What is HTTPS?

HTTPS stands for Hypertext Transfer Protocol Secure and is one of the ways that websites can provide Internet users with an extra layer of security and privacy while browsing the Internet and accessing various online resources. To understand HTTPS, you must first understand HTTP, which stands for Hypertext Transfer Protocol. This protocol is what allows your browser to communicate with the websites you visit online as well as with the web servers that host them.

What does “HTTPS” mean in a web address?

If you see HTTPS, the session between the web server and the browser on the mobile device you are using is encrypted. You can easily identify web servers that have HTTPS configured by looking at the Uniform Resource Locator (URL) in your browser’s web address bar.

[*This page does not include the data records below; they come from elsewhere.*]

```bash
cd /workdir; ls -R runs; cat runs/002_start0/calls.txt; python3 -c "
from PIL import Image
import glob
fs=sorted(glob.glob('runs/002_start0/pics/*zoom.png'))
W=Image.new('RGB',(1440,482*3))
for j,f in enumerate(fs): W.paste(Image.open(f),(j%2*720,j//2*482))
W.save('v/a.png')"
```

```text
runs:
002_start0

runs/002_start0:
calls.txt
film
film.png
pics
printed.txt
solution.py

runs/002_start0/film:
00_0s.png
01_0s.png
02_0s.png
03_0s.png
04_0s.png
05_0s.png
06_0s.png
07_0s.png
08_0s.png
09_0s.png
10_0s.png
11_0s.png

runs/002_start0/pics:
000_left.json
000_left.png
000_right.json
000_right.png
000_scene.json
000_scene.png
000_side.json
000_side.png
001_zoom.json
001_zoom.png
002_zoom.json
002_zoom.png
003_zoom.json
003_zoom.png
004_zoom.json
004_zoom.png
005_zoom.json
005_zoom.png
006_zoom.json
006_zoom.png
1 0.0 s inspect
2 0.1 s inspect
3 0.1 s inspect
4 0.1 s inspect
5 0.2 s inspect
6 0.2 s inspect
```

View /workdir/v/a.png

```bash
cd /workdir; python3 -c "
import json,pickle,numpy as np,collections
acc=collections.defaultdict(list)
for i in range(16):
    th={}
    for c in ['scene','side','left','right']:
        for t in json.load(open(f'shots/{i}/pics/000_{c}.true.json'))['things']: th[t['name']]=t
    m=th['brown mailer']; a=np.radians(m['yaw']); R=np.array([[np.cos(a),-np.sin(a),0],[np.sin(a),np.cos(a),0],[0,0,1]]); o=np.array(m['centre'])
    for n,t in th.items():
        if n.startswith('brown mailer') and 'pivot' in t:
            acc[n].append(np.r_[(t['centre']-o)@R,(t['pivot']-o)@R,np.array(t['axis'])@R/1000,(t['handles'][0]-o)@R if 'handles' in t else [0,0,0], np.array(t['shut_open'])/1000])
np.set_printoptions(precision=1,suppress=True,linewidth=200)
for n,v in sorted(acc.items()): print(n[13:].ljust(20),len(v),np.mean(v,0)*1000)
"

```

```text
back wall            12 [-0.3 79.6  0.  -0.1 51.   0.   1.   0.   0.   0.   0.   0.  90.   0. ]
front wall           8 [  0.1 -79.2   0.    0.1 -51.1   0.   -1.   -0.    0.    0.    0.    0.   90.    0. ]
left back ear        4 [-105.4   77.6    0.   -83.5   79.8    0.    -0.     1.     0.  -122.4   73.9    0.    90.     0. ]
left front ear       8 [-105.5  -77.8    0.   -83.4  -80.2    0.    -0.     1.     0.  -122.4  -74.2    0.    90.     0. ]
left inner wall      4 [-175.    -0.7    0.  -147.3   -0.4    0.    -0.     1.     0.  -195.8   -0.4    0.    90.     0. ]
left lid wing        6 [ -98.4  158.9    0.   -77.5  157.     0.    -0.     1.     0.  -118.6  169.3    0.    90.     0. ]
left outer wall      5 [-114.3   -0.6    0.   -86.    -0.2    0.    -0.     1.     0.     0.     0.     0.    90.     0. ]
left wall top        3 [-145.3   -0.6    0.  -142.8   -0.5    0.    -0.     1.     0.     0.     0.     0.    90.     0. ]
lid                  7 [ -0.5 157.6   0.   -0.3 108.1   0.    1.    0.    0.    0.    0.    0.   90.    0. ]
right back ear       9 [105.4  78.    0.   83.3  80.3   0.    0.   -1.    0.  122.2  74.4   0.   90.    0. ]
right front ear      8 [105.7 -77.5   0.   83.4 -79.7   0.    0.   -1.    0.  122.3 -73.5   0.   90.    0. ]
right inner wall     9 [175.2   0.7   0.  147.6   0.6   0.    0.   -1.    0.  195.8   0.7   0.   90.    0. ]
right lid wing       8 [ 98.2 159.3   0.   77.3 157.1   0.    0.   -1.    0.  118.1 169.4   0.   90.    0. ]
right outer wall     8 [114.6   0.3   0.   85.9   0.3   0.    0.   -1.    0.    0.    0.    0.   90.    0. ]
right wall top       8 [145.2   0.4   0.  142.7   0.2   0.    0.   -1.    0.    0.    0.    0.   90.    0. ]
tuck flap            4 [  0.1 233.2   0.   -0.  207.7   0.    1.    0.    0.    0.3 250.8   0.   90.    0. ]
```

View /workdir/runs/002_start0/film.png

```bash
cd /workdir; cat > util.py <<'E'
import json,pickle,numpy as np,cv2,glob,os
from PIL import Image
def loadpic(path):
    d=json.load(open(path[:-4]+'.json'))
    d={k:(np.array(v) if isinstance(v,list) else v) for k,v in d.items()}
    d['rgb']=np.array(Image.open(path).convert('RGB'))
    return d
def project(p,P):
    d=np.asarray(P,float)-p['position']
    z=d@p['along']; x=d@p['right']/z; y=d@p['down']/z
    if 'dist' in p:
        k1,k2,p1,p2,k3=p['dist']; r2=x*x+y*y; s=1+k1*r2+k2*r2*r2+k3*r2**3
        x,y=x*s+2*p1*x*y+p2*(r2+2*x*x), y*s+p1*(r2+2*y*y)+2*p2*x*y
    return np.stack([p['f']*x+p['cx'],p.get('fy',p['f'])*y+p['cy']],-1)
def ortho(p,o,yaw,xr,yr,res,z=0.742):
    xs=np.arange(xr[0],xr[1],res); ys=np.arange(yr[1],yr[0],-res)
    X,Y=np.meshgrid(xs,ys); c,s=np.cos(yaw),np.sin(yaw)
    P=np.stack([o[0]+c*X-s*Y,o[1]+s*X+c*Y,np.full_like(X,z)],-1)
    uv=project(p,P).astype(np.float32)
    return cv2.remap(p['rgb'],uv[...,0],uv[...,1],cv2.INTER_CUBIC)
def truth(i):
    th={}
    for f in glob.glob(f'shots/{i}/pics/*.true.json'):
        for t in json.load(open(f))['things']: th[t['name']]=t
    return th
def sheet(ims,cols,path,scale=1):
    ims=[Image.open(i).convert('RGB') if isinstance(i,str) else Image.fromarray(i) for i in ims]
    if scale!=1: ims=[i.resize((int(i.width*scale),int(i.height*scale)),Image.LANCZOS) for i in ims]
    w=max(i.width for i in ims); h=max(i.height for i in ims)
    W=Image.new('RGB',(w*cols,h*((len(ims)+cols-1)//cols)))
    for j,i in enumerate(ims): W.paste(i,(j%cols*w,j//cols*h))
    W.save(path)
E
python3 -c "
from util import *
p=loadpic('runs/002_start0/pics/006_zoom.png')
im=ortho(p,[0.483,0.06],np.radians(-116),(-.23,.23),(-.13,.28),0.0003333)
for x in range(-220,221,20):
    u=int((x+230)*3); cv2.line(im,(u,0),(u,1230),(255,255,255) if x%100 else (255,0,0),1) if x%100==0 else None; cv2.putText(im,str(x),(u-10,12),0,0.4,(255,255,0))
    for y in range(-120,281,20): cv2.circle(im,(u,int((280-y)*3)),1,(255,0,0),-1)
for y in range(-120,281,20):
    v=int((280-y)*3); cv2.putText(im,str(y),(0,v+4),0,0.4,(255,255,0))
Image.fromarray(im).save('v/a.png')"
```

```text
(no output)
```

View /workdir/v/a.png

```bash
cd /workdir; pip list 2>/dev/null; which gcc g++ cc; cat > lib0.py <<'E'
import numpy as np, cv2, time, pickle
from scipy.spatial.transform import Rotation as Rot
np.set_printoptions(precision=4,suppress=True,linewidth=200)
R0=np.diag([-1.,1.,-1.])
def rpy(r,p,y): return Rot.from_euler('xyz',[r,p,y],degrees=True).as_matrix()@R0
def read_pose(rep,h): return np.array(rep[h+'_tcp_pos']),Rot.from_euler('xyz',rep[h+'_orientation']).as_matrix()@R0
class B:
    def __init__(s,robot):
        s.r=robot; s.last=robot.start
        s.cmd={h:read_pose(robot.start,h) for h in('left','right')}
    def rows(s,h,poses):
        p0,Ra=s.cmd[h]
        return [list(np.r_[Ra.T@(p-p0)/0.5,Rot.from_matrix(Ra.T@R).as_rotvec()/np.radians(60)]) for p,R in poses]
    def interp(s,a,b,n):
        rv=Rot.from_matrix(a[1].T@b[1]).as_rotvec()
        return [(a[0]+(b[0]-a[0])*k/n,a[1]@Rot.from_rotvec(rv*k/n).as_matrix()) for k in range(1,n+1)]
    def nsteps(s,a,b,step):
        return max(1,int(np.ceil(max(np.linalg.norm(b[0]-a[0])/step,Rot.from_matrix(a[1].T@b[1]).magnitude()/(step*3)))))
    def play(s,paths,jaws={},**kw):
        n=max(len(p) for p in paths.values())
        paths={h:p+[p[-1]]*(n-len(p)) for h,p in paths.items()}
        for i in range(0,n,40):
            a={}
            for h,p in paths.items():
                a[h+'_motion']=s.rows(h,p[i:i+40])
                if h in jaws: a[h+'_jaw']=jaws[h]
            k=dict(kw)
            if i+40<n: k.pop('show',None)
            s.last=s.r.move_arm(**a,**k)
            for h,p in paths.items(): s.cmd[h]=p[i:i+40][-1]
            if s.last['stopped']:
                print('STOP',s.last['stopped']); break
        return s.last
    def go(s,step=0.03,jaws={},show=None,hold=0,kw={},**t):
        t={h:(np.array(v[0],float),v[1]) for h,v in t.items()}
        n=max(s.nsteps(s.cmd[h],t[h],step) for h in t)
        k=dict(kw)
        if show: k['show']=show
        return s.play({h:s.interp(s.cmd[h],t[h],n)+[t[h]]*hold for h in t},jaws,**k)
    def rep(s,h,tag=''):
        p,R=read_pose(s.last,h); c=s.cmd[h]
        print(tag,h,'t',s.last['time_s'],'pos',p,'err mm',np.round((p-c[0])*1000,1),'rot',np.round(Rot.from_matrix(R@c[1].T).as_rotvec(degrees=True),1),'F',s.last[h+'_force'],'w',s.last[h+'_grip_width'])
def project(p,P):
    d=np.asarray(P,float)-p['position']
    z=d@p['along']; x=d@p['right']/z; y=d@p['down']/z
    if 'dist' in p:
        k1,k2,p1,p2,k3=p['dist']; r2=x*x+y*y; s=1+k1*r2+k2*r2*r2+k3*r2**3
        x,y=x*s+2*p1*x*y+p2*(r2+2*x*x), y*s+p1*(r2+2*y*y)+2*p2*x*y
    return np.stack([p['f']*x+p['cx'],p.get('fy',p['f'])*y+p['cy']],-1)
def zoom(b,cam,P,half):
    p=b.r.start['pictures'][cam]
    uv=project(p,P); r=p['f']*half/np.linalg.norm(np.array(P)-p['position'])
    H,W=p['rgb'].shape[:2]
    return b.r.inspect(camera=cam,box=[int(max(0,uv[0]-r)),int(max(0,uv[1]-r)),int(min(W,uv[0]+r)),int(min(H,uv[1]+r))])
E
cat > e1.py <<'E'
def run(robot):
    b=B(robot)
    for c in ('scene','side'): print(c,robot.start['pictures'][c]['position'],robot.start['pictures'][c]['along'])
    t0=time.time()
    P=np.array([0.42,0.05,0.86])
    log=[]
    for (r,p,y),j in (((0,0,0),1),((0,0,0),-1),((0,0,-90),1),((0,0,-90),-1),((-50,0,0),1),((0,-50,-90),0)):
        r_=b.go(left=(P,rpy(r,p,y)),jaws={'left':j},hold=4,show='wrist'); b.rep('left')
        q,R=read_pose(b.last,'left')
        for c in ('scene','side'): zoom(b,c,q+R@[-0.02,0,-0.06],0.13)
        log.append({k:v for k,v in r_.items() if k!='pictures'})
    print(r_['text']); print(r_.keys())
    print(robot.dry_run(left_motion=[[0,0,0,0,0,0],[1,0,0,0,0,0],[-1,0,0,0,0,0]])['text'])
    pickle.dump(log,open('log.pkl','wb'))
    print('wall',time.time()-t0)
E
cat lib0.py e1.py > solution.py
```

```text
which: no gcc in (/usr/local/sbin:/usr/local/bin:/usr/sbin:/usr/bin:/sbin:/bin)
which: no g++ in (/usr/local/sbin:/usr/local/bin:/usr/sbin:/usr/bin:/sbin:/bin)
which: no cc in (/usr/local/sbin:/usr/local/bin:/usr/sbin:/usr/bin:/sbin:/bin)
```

Hypertext Transfer Protocol Secure is a combination of Hypertext Transfer Protocol (HTTP) with Secure Sockets Layer (SSL)/Transport Layer Security (TLS) protocols. TLS is an authentication and security protocol widely implemented in browsers and web servers. SSL works by using the public key to encrypt the data transferred over an SSL connection. Most web browsers support SSL. It allows you to securely communicate with the web server.

Why should you use HTTPS?

There are several good reasons to use HTTPS on your website and to insist on HTTPS when browsing, shopping, and working on the web as a user :

Integrity and Authentication: Through encryption and authentication, HTTPS protects the integrity of communication between a website and a user’s browser. Your users will know that data sent from your web server has not been intercepted and/or altered by any third party in transit. And, if you have made additional investments in EV or OV certificates, they will also be able to tell whether the information actually came from your business or organization.

Privacy: Certainly no one wants intruders to spy on your credit card numbers and passwords while shopping or banking online, and HTTPS is great for preventing that. But do you really want everything you see and do on the web to be an open book for anyone who wants to spy on you to build a profile (which includes governments, employers, or anyone else?) Who wants to anonymize online activities?)? HTTPS plays an important role here as well.

User Experience: HTTP sites have been flagged as unsafe as a result of recent changes to the browser UI. Do you want your customers’ browsers to tell them your website is “not secure” or show them a crossed-out lock when they visit it? no, at all!

Compatibility: Current browser changes are moving HTTP closer to incompatibility. Mozilla Firefox recently announced an optional HTTPS-only mode, while Google Chrome is pushing to block mixed content (HTTP resources associated with HTTPS pages). When viewed with browser warnings of “vulnerabilities” for HTTP websites, it’s easy to see that the writing is on the wall for HTTP. In 2020, all current major browsers and mobile devices support HTTPS, so you won’t lose users by switching from HTTP.

SEO: Search engines (including Google) use HTTPS as a ranking signal when generating search results. Therefore, website owners can get an easy SEO boost by simply configuring their web servers to use HTTPS instead of HTTP.

How does Hypertext transfer protocol secure work?

Hypertext transfer protocol secure uses an encryption protocol to encrypt communication. The protocol is called Transport Layer Security (TLS), although it was previously known as Secure Sockets Layer (SSL). This protocol secures communications by using what is known as an asymmetric public key infrastructure. This type of security system uses two different keys to encrypt the communication between two parties:

  1. Private Key – This key is controlled by a website owner and is kept, as the reader might have guessed, private. This key resides on a web server and is used to decrypt information encrypted by the public key.
  2. Public Key – This key is available to anyone who wants to interact with the server in a secure manner. Information encrypted by the public key can only be decrypted by the private key.

The benefit of the Hypertext transfer protocol is secure –

  • Secure communication: HTTPS creates a secure connection by establishing an encrypted link between the browser and the server or any two systems.
  • Data integrity: HTTPS provides data integrity by encrypting the data and hence, even if hackers manage to trap the data, they cannot read or modify it.
  • Privacy and Security: HTTPS protects the privacy and security of website users by preventing hackers from passively listening to the communication between the browser and the server.
  • Faster performance: Increases data transfer speed by encrypting and reducing the size of HTTPS data as compared to HTTP.
  • SEO: Using HTTPS increases the ranking of SEO. In Google Chrome, if users’ data is collected over HTTP, Google shows the Not Secure label in the browser.